= Comédie de Port-au-Prince =

Theater in Port-au-Prince in Saint-Domingue

The Comédie de Port-au-Prince, also called Salle Mesplés, was a theater in Port-au-Prince in Saint-Domingue, active from 1778 to 1791.

==Foundation==
The city of Port-au-Prince had been founded as the official capital of the colony in 1750. At this point, theater and music was immensely popular in the colony and frequented by most free people of all races and classes, and public theaters existed in not only Cap-Francais but also in smaller towns such as the theaters of Mlle Marthe and Mlle Francheville in Saint-Marc (1769–1802), Monsieur Passete in Leogane (1760s) and Monsieur Charpentier in Les Cayes (1765–88), and it was considered necessary to have one in the new capital city.

In 1762, a first theater was managed by the three joint-directors Rouzier, Claude Clement and Charpentier, but it did not last. A permanent theater was finally established by the theater director Francois Mesplete (d. 1784), who founded the Comédie de Port-au-Prince in 1778.

==Activity==
It was a playhouse with room for 750 people. The theater offered regular performances of drama, opera and music concerts until the Haitian Revolution of 1791, and became an important cultural center.

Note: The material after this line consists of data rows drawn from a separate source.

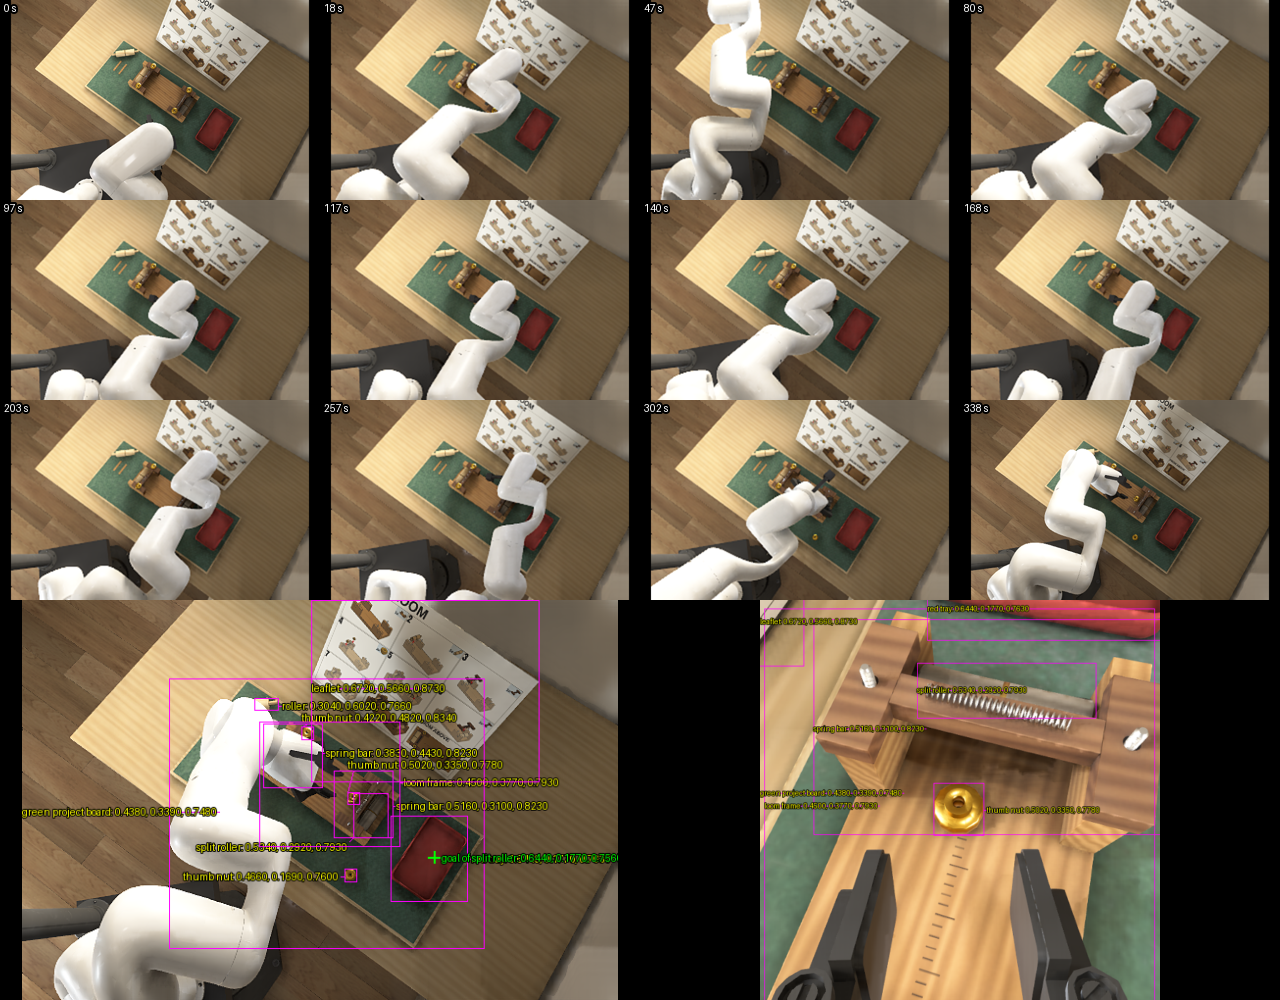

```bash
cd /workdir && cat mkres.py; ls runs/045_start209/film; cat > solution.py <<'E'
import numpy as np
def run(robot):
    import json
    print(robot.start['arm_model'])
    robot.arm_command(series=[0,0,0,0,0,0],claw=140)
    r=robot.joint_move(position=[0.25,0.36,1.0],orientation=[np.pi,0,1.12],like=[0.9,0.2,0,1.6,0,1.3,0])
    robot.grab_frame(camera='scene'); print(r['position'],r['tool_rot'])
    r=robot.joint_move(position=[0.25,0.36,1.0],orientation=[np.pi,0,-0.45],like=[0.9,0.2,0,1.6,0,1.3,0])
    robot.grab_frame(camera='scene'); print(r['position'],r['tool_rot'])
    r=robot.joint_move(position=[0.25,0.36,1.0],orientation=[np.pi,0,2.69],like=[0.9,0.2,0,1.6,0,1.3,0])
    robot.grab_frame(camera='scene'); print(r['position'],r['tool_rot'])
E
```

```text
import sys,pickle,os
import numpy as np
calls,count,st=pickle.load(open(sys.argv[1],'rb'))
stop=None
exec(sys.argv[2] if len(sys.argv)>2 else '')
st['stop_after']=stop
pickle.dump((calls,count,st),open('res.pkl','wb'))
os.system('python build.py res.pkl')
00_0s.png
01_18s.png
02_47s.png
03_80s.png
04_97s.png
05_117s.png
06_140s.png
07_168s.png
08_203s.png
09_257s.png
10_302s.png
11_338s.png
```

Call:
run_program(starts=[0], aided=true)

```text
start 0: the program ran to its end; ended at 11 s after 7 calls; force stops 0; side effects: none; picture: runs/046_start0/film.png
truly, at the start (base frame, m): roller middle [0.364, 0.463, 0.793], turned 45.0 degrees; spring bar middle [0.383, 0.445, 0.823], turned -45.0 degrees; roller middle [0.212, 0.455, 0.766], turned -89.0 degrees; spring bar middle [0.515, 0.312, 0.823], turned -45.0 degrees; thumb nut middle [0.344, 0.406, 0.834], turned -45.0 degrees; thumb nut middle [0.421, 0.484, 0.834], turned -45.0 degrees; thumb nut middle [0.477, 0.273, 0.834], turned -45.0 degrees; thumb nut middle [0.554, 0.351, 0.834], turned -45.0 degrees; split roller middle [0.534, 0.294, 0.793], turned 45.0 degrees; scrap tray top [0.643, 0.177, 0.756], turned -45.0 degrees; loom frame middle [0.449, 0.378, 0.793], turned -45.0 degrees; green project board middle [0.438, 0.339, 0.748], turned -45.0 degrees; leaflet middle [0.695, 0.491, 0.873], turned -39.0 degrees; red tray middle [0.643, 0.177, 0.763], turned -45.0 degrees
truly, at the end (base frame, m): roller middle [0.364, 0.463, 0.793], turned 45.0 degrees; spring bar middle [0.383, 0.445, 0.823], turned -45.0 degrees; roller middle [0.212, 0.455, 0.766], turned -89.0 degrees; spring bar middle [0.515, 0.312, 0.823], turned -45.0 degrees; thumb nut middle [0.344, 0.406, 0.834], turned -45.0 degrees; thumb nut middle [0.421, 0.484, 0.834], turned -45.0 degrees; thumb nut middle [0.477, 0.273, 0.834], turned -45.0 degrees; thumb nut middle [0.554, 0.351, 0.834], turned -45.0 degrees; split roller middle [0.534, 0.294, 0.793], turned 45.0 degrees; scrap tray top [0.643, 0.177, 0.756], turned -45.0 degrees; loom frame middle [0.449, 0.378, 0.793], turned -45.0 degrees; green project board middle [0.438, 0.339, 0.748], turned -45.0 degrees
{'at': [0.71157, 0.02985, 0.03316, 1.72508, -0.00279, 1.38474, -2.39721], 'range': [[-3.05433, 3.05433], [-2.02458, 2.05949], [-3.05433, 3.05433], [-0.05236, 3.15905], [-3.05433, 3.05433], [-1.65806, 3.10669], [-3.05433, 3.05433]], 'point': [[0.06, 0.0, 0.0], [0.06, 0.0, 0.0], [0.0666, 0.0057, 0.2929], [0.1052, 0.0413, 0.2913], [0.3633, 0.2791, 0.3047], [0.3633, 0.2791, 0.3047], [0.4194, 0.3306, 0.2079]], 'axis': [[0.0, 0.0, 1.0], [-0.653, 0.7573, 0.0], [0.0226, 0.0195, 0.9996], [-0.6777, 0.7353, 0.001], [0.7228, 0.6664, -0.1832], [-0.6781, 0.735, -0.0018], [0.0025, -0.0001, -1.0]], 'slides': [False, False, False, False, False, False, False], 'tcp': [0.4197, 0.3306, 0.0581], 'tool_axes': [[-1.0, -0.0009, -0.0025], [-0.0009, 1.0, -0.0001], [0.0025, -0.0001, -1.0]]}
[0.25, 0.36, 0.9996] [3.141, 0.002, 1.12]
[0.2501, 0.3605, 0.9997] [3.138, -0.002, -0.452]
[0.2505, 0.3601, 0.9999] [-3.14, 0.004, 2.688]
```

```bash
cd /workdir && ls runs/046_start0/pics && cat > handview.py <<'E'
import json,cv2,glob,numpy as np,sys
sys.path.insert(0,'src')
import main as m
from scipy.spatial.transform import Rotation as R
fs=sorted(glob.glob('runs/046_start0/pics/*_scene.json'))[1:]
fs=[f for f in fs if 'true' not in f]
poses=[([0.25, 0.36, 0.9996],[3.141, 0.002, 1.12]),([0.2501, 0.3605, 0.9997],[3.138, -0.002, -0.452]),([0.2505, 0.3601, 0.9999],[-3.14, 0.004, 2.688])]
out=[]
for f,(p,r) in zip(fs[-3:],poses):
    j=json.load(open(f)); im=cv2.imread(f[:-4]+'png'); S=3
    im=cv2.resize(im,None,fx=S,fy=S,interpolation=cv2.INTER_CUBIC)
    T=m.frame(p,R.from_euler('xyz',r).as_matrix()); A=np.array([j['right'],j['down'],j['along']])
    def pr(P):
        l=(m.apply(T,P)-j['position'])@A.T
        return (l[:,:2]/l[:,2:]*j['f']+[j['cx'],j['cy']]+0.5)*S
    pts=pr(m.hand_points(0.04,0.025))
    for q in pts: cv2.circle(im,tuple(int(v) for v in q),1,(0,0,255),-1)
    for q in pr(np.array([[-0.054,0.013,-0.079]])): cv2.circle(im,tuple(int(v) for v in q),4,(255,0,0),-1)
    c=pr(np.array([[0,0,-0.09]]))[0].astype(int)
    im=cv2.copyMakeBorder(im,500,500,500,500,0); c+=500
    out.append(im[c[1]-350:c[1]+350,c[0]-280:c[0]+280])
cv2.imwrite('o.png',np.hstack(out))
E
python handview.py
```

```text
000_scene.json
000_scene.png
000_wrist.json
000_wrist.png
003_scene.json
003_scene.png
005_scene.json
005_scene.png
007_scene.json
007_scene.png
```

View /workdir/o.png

The theater employed a stock company of eight actors, eight actresses, eleven musicians, a prompter, a stage manager, a decorator, a tailor, a hairdresser, four porters and a clerk. Francois Mesplete was succeeded in 1784 by Monsieur Acquaire, whose wife the singer-actress Madame Acquaire (previously Mlle Babet) had been a director of the local amateur theater in Gonaive, are known as the mentor of the famous Minette et Lise. Another star attraction of the theater was the violinist Monsieur Petit.

==Destruction==
After the outbreak of the Haitian Revolution, Acquaire resigned his position as director to Monsieur Blainville and joined his wife in France. Blainville attempted to use the theater as a venue to reconcile the tensions of the colony during the revolution, an attempt which was well received, as the activity of the theater was reportedly in full operation right up until the night of the 22 November 1791, when Port-au-Prince was attacked and burnt, during which the theater was among the buildings destroyed.